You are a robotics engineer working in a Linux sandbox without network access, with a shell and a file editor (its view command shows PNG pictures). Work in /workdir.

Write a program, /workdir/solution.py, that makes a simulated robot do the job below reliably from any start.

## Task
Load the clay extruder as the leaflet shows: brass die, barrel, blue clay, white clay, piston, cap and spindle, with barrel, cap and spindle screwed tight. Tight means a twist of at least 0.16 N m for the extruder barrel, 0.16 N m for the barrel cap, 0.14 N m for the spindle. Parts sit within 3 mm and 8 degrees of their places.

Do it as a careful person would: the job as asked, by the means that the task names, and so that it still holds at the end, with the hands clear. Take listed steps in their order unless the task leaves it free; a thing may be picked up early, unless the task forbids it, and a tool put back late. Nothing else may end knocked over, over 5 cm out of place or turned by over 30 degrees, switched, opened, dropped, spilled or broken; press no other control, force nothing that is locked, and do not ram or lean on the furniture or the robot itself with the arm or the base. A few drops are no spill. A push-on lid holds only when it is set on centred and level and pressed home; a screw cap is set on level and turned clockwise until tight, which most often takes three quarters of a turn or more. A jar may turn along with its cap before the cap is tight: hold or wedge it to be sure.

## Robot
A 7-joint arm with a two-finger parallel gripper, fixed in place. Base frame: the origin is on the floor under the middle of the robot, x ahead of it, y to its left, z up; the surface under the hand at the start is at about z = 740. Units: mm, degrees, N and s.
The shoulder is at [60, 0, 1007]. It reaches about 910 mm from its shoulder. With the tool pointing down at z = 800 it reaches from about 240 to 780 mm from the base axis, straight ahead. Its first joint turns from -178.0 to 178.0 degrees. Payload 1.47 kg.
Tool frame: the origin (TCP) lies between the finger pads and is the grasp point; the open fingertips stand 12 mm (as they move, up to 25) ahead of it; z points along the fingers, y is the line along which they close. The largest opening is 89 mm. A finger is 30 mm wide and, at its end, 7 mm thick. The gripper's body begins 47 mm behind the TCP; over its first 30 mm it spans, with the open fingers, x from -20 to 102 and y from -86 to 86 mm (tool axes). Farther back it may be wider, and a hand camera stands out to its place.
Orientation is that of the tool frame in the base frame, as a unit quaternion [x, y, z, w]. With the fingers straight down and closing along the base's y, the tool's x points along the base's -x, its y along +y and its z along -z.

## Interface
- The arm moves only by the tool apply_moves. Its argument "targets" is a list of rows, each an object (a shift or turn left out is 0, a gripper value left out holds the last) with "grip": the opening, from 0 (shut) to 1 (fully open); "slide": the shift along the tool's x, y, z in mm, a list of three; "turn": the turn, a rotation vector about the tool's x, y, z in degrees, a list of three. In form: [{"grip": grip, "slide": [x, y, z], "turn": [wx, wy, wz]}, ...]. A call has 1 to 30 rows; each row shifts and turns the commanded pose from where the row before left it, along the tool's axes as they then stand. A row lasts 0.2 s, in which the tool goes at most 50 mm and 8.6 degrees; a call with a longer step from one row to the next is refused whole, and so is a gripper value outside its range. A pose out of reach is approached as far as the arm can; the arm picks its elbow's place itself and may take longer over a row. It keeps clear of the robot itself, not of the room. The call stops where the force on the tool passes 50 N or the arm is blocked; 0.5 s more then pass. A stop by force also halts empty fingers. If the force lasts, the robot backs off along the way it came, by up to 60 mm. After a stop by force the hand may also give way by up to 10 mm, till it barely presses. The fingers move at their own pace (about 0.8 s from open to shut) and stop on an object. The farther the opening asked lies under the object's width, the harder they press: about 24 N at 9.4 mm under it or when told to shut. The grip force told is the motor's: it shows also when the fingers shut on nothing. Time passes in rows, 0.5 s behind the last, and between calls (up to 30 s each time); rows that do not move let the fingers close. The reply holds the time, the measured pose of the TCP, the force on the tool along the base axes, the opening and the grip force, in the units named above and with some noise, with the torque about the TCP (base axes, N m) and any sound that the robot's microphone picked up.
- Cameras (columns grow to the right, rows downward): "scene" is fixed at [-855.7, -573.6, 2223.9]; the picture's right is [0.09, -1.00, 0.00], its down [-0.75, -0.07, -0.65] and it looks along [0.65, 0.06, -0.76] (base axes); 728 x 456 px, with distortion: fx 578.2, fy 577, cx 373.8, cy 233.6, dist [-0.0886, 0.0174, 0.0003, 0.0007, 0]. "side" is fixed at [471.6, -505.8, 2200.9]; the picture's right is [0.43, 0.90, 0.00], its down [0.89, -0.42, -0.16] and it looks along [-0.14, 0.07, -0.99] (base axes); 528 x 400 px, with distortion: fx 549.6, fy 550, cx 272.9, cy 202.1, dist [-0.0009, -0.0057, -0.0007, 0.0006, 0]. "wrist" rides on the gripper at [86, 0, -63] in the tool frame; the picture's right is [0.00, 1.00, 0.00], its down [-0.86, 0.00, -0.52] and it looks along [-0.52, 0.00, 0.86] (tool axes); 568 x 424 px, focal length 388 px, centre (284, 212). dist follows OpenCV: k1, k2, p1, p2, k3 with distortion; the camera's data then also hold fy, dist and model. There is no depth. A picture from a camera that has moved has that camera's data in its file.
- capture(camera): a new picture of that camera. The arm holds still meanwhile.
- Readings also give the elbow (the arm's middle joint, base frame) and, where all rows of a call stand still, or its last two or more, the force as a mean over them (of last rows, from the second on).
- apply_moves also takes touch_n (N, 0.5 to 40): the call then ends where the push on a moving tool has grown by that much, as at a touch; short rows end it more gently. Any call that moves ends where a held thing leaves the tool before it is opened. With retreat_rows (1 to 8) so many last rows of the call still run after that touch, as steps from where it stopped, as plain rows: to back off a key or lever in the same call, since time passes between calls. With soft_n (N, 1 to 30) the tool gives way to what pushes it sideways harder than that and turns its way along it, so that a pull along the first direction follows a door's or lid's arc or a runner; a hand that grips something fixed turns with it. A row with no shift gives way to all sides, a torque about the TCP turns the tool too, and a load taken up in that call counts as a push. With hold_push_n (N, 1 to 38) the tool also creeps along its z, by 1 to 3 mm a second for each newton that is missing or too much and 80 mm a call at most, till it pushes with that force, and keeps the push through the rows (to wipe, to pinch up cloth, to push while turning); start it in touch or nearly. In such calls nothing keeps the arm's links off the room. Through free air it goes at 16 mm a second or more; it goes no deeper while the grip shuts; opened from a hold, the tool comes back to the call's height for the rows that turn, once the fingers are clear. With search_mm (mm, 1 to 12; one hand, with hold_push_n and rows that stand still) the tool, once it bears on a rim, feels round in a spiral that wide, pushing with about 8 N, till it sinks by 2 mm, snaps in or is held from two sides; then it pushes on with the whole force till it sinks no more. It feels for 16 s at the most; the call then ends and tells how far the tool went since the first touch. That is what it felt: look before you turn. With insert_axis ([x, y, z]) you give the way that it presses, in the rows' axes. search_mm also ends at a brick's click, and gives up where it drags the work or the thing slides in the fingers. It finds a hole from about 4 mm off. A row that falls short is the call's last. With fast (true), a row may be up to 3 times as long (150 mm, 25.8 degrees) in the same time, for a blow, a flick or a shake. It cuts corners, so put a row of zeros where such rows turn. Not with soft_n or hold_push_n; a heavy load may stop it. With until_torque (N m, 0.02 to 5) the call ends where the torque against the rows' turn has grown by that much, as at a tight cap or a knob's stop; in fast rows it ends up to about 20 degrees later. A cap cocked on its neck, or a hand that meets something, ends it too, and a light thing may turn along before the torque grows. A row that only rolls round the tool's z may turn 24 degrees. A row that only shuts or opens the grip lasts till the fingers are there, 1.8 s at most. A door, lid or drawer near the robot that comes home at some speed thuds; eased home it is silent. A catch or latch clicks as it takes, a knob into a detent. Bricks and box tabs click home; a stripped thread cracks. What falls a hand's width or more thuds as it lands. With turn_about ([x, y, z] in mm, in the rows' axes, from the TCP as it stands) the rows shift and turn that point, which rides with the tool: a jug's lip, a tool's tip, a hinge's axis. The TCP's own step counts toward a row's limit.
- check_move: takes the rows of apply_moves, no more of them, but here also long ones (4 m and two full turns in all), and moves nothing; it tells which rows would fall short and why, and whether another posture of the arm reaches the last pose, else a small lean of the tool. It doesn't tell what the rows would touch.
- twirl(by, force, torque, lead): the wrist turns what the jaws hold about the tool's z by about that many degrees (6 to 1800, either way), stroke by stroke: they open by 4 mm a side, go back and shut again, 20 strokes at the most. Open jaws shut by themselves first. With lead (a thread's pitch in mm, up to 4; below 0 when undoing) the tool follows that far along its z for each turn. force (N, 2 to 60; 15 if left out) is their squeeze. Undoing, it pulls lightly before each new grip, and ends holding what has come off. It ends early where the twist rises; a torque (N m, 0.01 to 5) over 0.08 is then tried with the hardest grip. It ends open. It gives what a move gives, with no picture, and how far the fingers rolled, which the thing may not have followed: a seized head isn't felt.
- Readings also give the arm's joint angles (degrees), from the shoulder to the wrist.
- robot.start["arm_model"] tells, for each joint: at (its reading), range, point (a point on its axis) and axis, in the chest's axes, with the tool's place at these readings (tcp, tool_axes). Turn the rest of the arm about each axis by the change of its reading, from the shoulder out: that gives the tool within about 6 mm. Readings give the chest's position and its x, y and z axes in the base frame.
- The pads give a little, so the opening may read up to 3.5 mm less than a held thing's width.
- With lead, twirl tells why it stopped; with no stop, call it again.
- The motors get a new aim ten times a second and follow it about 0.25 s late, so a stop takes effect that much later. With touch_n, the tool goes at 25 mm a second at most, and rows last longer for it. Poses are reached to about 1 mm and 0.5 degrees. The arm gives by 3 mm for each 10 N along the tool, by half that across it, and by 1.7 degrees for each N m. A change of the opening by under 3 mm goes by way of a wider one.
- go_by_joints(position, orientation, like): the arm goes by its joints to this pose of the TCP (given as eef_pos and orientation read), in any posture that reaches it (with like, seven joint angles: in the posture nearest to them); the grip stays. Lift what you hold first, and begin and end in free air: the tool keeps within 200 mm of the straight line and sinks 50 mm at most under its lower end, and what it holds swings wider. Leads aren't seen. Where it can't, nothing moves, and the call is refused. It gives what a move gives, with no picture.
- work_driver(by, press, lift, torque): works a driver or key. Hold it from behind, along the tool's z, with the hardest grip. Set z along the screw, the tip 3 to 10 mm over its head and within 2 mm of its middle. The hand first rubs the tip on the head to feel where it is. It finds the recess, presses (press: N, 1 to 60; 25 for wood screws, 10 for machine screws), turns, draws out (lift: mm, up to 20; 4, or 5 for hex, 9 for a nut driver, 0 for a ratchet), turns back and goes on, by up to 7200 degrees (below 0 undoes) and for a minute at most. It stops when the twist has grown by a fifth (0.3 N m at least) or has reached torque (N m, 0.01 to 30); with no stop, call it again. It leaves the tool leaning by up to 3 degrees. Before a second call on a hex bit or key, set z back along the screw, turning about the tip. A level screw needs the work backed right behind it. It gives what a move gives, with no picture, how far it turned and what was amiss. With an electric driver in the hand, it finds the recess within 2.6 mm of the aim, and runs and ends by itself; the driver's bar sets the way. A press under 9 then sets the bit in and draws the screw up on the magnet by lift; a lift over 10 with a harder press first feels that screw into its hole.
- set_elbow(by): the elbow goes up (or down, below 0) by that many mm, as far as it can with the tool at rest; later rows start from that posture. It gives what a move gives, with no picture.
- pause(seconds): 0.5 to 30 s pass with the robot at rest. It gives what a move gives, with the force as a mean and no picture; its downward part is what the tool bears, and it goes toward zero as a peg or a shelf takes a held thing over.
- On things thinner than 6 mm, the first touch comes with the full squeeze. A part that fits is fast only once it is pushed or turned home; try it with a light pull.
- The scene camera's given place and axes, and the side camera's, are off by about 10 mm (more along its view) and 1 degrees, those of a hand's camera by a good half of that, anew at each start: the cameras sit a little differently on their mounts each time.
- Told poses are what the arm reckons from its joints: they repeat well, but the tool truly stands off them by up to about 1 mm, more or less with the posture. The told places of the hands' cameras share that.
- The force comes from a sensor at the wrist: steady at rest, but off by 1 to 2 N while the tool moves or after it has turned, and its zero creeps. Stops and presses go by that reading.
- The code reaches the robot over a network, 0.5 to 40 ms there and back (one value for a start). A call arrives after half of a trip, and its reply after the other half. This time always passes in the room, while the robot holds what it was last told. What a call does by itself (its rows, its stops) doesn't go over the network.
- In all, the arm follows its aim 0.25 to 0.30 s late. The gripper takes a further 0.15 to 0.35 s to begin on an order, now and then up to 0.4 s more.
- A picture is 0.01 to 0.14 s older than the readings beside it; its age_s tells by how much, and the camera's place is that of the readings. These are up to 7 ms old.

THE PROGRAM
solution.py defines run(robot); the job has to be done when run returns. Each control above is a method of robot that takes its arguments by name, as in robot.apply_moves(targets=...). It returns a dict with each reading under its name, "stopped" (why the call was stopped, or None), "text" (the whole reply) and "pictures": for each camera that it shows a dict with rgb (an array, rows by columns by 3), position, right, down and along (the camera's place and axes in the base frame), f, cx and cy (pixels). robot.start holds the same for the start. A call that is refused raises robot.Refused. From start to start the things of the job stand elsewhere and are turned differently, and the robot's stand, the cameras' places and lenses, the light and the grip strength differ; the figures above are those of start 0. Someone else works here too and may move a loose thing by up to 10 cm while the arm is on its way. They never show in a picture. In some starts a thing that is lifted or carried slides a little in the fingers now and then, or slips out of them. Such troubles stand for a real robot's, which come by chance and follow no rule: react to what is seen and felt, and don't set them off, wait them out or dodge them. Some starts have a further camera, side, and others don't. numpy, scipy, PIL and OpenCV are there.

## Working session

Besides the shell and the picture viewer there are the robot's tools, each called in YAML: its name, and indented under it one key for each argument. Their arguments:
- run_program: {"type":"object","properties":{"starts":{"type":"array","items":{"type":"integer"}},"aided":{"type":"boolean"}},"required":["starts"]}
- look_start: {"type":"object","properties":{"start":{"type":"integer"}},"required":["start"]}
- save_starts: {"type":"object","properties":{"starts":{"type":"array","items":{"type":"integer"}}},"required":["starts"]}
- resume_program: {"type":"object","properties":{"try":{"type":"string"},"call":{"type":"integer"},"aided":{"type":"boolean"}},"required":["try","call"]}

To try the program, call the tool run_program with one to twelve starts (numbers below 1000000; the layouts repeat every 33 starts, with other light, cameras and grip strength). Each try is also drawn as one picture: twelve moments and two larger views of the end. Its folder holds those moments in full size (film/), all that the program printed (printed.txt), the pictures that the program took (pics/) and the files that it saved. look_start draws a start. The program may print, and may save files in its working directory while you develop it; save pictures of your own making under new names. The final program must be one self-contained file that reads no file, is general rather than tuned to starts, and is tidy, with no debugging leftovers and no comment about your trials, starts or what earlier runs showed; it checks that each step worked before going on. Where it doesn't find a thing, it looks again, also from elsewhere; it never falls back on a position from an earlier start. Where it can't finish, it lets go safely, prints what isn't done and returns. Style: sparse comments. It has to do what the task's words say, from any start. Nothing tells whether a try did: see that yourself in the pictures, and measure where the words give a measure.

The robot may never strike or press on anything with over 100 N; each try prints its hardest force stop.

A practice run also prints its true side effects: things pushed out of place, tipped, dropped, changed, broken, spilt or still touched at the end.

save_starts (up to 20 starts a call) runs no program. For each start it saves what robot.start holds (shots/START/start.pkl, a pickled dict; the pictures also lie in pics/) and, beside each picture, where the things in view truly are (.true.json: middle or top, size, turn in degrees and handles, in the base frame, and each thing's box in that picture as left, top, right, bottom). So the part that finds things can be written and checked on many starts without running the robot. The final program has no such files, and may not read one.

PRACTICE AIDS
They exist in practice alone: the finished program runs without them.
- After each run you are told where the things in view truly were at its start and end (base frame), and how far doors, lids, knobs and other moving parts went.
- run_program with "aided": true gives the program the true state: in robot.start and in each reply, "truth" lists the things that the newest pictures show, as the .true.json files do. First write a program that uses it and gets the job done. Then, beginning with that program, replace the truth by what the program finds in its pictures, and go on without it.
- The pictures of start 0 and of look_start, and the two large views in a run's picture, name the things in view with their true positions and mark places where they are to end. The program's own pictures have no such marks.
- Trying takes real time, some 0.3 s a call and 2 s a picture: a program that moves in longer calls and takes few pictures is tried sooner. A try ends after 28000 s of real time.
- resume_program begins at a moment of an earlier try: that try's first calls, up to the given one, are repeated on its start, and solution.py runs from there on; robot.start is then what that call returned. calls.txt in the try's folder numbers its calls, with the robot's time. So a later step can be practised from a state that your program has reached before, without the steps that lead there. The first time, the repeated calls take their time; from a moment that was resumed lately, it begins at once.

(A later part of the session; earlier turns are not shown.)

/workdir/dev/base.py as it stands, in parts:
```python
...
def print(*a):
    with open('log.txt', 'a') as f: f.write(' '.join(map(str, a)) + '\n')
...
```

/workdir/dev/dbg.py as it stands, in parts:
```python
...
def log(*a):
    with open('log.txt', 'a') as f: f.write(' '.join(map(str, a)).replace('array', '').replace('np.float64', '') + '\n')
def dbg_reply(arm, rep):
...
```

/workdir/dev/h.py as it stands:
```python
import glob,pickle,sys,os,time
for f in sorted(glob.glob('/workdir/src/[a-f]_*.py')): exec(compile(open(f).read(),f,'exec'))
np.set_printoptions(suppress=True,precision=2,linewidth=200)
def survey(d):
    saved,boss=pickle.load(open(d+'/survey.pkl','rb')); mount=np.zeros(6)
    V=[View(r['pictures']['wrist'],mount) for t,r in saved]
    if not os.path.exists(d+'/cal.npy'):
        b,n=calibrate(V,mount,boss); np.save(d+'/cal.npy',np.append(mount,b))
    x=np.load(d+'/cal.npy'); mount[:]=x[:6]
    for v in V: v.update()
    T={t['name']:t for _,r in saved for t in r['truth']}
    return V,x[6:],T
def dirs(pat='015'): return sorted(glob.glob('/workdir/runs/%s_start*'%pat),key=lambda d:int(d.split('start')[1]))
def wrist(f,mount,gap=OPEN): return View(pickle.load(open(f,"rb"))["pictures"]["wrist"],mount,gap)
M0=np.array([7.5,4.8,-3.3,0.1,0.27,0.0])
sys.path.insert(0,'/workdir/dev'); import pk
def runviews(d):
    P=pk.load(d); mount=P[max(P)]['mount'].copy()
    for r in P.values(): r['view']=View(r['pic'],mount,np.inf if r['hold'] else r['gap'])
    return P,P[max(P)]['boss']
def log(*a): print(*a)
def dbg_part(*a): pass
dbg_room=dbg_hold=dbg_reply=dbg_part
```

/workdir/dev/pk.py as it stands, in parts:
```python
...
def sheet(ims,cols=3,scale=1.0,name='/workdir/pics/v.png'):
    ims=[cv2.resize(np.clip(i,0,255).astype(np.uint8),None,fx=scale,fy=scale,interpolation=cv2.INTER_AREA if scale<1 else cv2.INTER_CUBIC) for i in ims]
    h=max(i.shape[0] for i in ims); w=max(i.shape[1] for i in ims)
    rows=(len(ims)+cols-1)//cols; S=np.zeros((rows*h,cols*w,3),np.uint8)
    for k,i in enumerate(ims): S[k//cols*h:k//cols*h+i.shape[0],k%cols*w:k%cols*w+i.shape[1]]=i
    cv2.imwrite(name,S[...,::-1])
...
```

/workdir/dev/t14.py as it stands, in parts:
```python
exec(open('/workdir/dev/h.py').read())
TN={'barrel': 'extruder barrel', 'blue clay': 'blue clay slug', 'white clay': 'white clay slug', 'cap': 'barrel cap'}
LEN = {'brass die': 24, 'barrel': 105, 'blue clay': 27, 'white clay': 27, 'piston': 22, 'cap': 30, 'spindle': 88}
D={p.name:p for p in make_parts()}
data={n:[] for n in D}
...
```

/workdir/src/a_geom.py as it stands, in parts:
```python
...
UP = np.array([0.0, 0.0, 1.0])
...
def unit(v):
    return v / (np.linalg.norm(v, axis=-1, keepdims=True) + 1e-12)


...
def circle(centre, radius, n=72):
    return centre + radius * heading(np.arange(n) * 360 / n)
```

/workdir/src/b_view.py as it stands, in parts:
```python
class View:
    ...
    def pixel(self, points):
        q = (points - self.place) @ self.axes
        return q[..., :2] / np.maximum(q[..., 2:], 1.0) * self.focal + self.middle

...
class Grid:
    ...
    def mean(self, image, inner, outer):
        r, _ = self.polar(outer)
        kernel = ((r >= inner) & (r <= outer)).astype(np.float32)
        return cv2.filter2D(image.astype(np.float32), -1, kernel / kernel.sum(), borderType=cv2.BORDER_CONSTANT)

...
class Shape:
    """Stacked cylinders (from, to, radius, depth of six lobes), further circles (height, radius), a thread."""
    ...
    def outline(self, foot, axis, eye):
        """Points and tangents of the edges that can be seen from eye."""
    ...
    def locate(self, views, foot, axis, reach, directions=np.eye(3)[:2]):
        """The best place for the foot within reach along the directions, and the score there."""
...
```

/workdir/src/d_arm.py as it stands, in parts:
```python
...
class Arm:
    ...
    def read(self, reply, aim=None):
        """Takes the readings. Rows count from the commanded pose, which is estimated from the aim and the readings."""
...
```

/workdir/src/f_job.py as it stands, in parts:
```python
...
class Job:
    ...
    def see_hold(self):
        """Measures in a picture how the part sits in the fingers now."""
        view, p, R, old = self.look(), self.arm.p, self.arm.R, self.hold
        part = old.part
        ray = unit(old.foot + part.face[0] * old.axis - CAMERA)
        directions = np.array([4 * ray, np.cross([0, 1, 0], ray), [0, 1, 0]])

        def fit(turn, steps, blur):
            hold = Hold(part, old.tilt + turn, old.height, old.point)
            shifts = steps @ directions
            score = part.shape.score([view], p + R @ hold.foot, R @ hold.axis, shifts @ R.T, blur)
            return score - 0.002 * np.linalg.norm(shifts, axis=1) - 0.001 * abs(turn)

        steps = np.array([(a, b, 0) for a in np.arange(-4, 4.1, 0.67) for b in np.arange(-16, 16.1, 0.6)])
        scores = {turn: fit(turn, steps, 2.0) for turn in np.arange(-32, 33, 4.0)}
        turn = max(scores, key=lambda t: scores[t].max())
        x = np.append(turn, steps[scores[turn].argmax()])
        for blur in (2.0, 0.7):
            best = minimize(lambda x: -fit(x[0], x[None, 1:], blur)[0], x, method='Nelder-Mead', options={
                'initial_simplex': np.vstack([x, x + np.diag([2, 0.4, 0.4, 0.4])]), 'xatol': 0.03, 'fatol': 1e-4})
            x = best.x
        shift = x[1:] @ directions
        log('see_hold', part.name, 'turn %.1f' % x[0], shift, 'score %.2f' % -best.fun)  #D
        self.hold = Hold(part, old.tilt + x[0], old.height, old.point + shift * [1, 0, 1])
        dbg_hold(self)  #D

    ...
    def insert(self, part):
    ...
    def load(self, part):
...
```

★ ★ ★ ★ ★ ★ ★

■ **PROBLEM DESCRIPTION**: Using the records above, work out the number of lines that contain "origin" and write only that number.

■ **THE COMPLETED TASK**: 2